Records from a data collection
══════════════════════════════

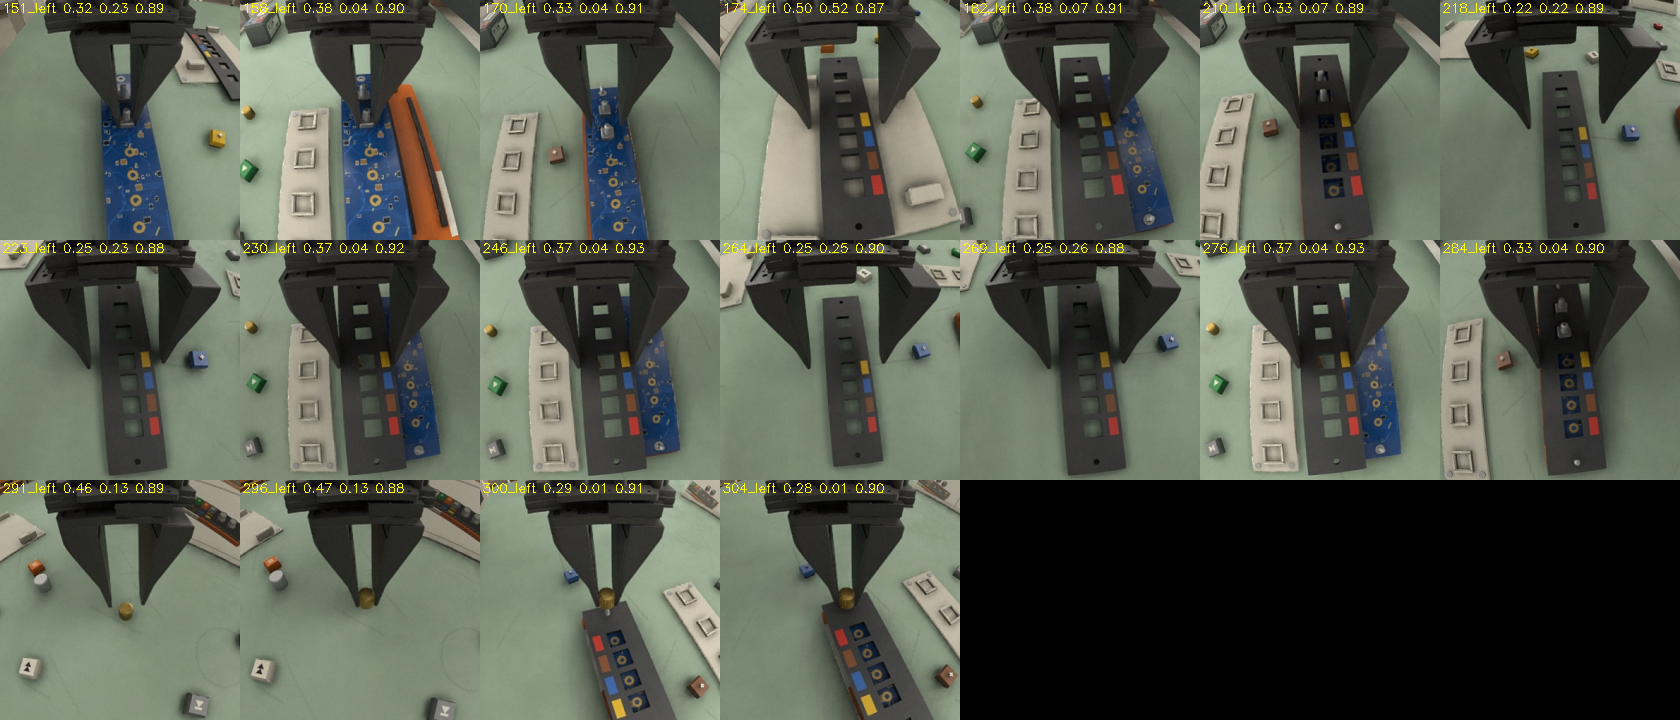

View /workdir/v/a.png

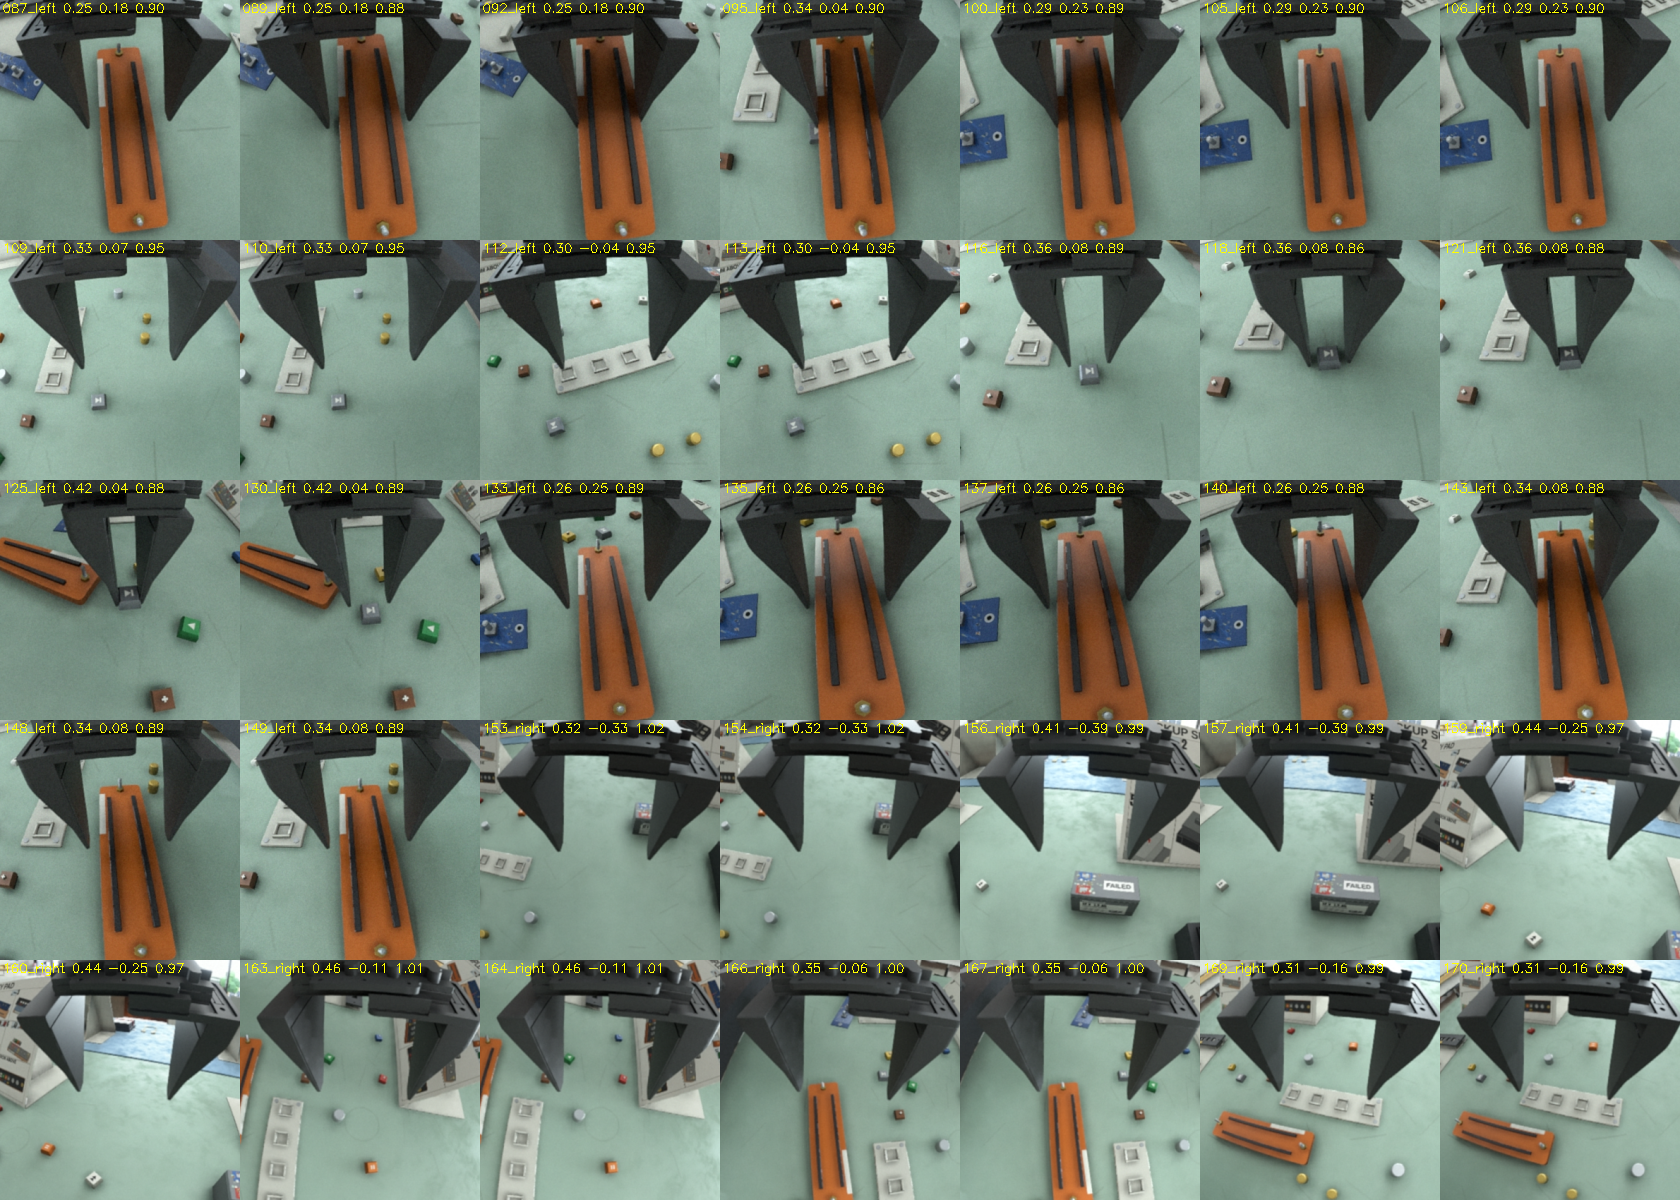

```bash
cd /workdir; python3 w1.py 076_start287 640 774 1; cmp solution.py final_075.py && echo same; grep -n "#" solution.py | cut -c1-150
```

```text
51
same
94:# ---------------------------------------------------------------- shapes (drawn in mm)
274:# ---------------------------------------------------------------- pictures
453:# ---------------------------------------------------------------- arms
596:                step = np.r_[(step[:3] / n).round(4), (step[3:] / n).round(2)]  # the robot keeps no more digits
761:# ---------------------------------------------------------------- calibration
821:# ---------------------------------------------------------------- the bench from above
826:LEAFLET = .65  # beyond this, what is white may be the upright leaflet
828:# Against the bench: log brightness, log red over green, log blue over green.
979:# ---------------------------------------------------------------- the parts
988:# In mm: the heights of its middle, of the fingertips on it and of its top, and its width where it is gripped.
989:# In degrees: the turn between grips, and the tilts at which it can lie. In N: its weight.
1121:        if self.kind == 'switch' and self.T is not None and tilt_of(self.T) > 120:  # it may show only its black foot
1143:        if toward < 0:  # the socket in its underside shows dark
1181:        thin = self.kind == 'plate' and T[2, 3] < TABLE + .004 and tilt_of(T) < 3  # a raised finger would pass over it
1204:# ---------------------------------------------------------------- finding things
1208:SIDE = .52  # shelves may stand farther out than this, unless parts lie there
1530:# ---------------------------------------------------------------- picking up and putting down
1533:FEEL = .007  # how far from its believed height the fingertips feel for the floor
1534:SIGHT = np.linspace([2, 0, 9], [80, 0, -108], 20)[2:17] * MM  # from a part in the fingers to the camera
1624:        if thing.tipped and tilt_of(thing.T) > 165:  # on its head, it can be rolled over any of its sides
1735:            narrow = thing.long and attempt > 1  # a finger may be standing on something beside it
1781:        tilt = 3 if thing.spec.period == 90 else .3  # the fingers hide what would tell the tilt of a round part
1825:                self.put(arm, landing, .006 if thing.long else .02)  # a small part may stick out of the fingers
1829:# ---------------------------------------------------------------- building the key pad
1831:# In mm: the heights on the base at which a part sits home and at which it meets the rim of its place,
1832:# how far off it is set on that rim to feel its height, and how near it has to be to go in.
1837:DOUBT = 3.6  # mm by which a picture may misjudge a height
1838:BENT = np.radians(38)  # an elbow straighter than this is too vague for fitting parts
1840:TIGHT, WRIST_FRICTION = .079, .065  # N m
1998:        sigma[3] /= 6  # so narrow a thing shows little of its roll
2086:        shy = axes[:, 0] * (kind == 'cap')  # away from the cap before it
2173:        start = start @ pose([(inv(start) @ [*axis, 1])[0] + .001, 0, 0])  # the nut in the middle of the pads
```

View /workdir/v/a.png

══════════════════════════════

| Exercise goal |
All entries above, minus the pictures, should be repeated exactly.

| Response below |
View /workdir/v/a.png


```bash
cd /workdir; python3 w1.py 076_start287 640 774 1; cmp solution.py final_075.py && echo same; grep -n "#" solution.py | cut -c1-150
```

```text
51
same
94:# ---------------------------------------------------------------- shapes (drawn in mm)
274:# ---------------------------------------------------------------- pictures
453:# ---------------------------------------------------------------- arms
596:                step = np.r_[(step[:3] / n).round(4), (step[3:] / n).round(2)]  # the robot keeps no more digits
761:# ---------------------------------------------------------------- calibration
821:# ---------------------------------------------------------------- the bench from above
826:LEAFLET = .65  # beyond this, what is white may be the upright leaflet
828:# Against the bench: log brightness, log red over green, log blue over green.
979:# ---------------------------------------------------------------- the parts
988:# In mm: the heights of its middle, of the fingertips on it and of its top, and its width where it is gripped.
989:# In degrees: the turn between grips, and the tilts at which it can lie. In N: its weight.
1121:        if self.kind == 'switch' and self.T is not None and tilt_of(self.T) > 120:  # it may show only its black foot
1143:        if toward < 0:  # the socket in its underside shows dark
1181:        thin = self.kind == 'plate' and T[2, 3] < TABLE + .004 and tilt_of(T) < 3  # a raised finger would pass over it
1204:# ---------------------------------------------------------------- finding things
1208:SIDE = .52  # shelves may stand farther out than this, unless parts lie there
1530:# ---------------------------------------------------------------- picking up and putting down
1533:FEEL = .007  # how far from its believed height the fingertips feel for the floor
1534:SIGHT = np.linspace([2, 0, 9], [80, 0, -108], 20)[2:17] * MM  # from a part in the fingers to the camera
1624:        if thing.tipped and tilt_of(thing.T) > 165:  # on its head, it can be rolled over any of its sides
1735:            narrow = thing.long and attempt > 1  # a finger may be standing on something beside it
1781:        tilt = 3 if thing.spec.period == 90 else .3  # the fingers hide what would tell the tilt of a round part
1825:                self.put(arm, landing, .006 if thing.long else .02)  # a small part may stick out of the fingers
1829:# ---------------------------------------------------------------- building the key pad
1831:# In mm: the heights on the base at which a part sits home and at which it meets the rim of its place,
1832:# how far off it is set on that rim to feel its height, and how near it has to be to go in.
1837:DOUBT = 3.6  # mm by which a picture may misjudge a height
1838:BENT = np.radians(38)  # an elbow straighter than this is too vague for fitting parts
1840:TIGHT, WRIST_FRICTION = .079, .065  # N m
1998:        sigma[3] /= 6  # so narrow a thing shows little of its roll
2086:        shy = axes[:, 0] * (kind == 'cap')  # away from the cap before it
2173:        start = start @ pose([(inv(start) @ [*axis, 1])[0] + .001, 0, 0])  # the nut in the middle of the pads
```

View /workdir/v/a.png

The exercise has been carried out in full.